Nico, Nico, Nico, she says, just to be saying, to keep the alternative at bay. Here, she indicates. No, the other stack, just underneath. She leads him to the thinnest volume, the belated song for the nursery, the one still wrapping her in original sight. The marker suggests there are a few pages left yet in this one.
Its tenacious cradle-grip on the girl is as strong as the first clasp, the instinct to grapple at giant index fingers, to clutch at rattles, to latch on to any probe that the immense creatures from above extend to hook us with. He picks it up, groaning.
Nico, she pleads. Nico? Read to me?
WEEK’S LAST CLINIC wrings the woman
out. She comes from it like a doily from a lye bath. Her final half-hour session of the afternoon expanded into a life term: a couple who, despite the prenatal tests, chose to keep and care for what the chart calls a severe mental handicap. As if any couple from these parts were not sufficiently handicapped already. The child seems set to stretch the terrible twos into a decade, and Linda’s simple assignment is to keep him from biting his tongue off every time he moves.
Only the couple’s infinitely uncomprehending hurt keeps her going. It never crosses their mind that the daily, unbearable confusion of routine might be less had the child been different. Love, it seems, is past choice, past examining. It is a severe handicap all its own.
She comes from the punching bag session dripping wet, gritty, foul to herself. She will not go home, a place that has lately taken on the appearance of a giant but empty shoe, filled with silent, sacrificed shouts.
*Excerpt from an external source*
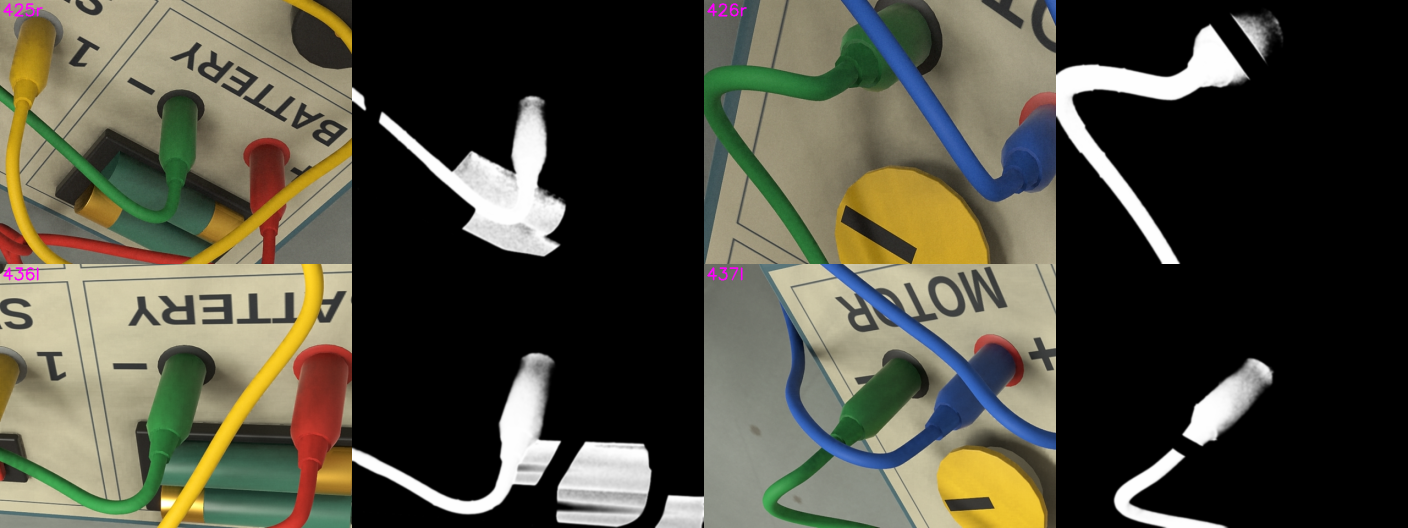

She might just be able to make it to a shower downstairs, in the staff stalls, to find some provisional hideout here, an unoccupied call cubicle where handicapped humanity will let her curl up and fall asleep for a hundred years.
Ah, now—for that she must slink unseen past the same monk’s cell where she once tried to seduce him: Come on, come on. Old Dr. Kraft in there, bashing the bishop. Who was that girl? Where is she gone? Dead, deported. He has embalmed me, shot me full of the pharaohs’ eleven secret herbs and spices. Done me over, rehabbed me in his own image. Rightly so; the Clara Barton thing never did any lasting good. More of them every afternoon, more brutally clipped and bewildered. Better off like him, carapaced at least, killingly efficient, steering by the self-conscious voice-over in my own head.
The scalding shower dilates only her superficial vessels. She could go out somewhere, cleaned, slicked up, and get a man. It might help, tonight, unsnag her from the immediate brambles. But the man would be him, all over again, and his microbial Registered Delivery would remain every bit as fatal. Besides, she’d botch the cosmetic doll job, slap the silks and scents on too desperately. Overt and vigorous never works, not even on the most unsuspecting of meat club marks. It lacks the necessary self-delusion. She will never be able to dumb her nerves back down again for romance. Right now, she hasn’t even the energy for a token soap job.